Maurice Moscovich (born Morris Maaskov; November 23, 1871 – June 18, 1940) was a Russian American actor who was well-known for his roles in Yiddish theatre. His 14 films, which he made at the end of his life, include Charlie Chaplin's The Great Dictator.

== Life and career ==
Maurice Moscovich was born Morris Maaskov in Odessa, Tsarist Russia. He emigrated to the United States no later than 1897 and performed for decades in the Yiddish theatre in New York and appeared in two 1930 Broadway plays.

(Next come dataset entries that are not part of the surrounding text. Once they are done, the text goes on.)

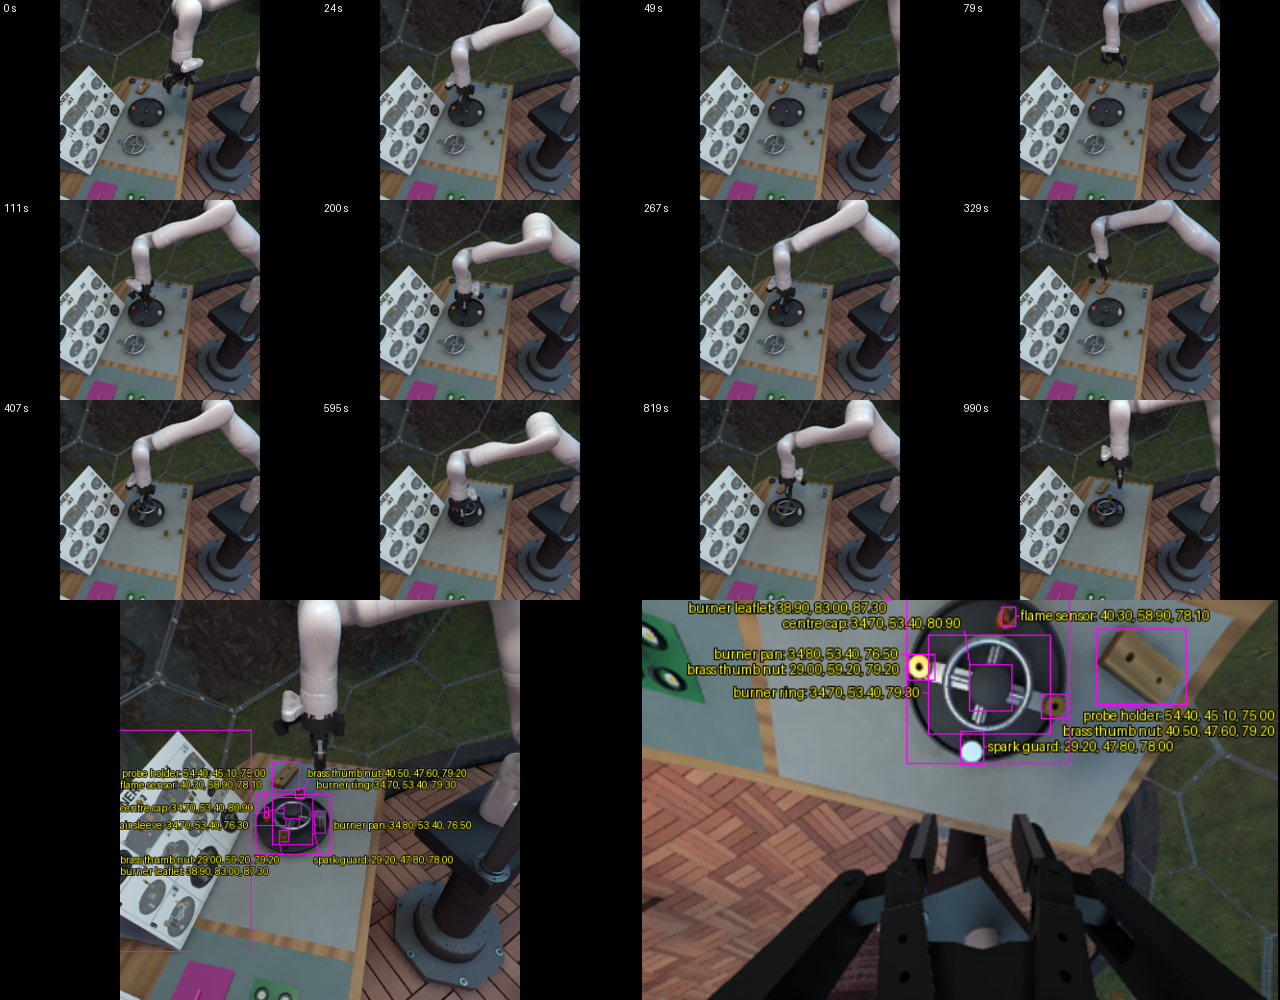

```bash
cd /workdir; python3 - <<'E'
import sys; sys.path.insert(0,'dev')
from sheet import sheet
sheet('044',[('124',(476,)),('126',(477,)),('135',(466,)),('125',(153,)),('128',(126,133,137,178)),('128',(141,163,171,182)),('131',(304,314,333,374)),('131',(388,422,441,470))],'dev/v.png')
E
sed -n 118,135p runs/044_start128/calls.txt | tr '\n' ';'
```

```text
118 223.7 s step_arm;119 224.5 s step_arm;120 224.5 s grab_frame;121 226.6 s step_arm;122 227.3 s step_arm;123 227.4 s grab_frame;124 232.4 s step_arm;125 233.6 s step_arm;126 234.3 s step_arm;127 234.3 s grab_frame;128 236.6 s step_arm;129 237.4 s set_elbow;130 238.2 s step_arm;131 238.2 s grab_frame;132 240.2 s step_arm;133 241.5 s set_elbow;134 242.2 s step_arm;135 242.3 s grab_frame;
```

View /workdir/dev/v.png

In the last four years of his life, Moscovitch played supporting roles in 14 films. With his distinctive accent, he portrayed mostly wise and friendly old men, often with Jewish background. He played a shopkeeper in the highly praised Make Way for Tomorrow (1937) and the art dealer Maurice Cobert in Love Affair (1939) with Irene Dunne and Charles Boyer. His last film was Charlie Chaplin's Hitler-satire The Great Dictator, in which he played the Barber's friendly Jewish neighbour, Mr. Jaeckel, who flees into exile to his brother.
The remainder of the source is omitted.